I do not really want to point to any one single discovery. What really advances us is the flow of science as a whole and bioinformatics is one of the engines that keeps this flow going. As I see it, thinking in terms of breakthrough results is born out of our human desire to categorize and quantify things, but it doesn't really do the real scientific process justice.
What do you like to do in your free time?
Honestly, I feel like becoming a scientist means also that it becomes increasingly hard to cut clear lines between work time and free time. Is the time that I spent answering this question work or free time? So let me answer this by saying that when I am not sitting at my desk, I enjoy discussing over lunch, a beer, or coffee the scientific, political, societal, ecological (and what not) state of the world with my colleagues and friends who come from all corners of our planet and who often have very opposing opinions. Lately, I have also been reading quite a few French books, since after all it is useful to learn the language of the country in which you live. When I go on holidays, I usually try to go somewhere quiet to escape the busy Paris for a while. Unfortunately, the Alpes are a bit further away than they used to be during my time in Switzerland.
Any words for the future generation of bioinformaticians?

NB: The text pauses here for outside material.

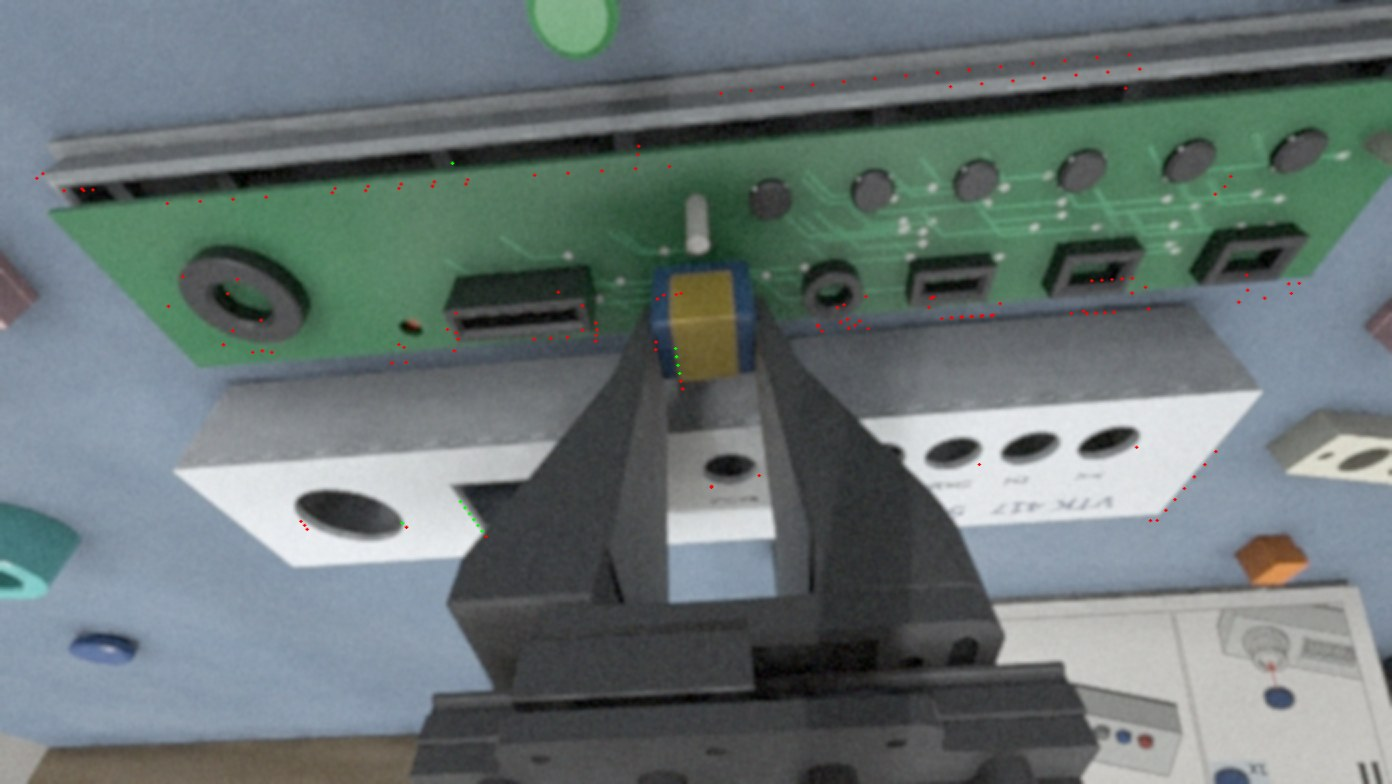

In science in general, and maybe in biology and bioinformatics in particular, there are always some topics that are very trendy. There is nothing wrong about a topic being trendy. There is usually a good reason for this, for bioinformatics it is often that a certain type of data is widely available and the need for methods to analyse such data increases. Yet, what we do sometimes forget is that experimental technologies are evolving at a mind-boggling speed. So when we develop methods, we should also take into consideration what kind of data will likely become available in the future since otherwise our methods are always lagging behind the needs of biology. And to go yet a step further, I think that analysing data is not the only job of a bioinformatician. We also need to contribute to figuring out what data would be required in the first place to allow us to resolve open biological questions. This implies that we should actively involve ourselves in the development of experimental technologies or at least ensure that we have very good communication channels with people working on these things.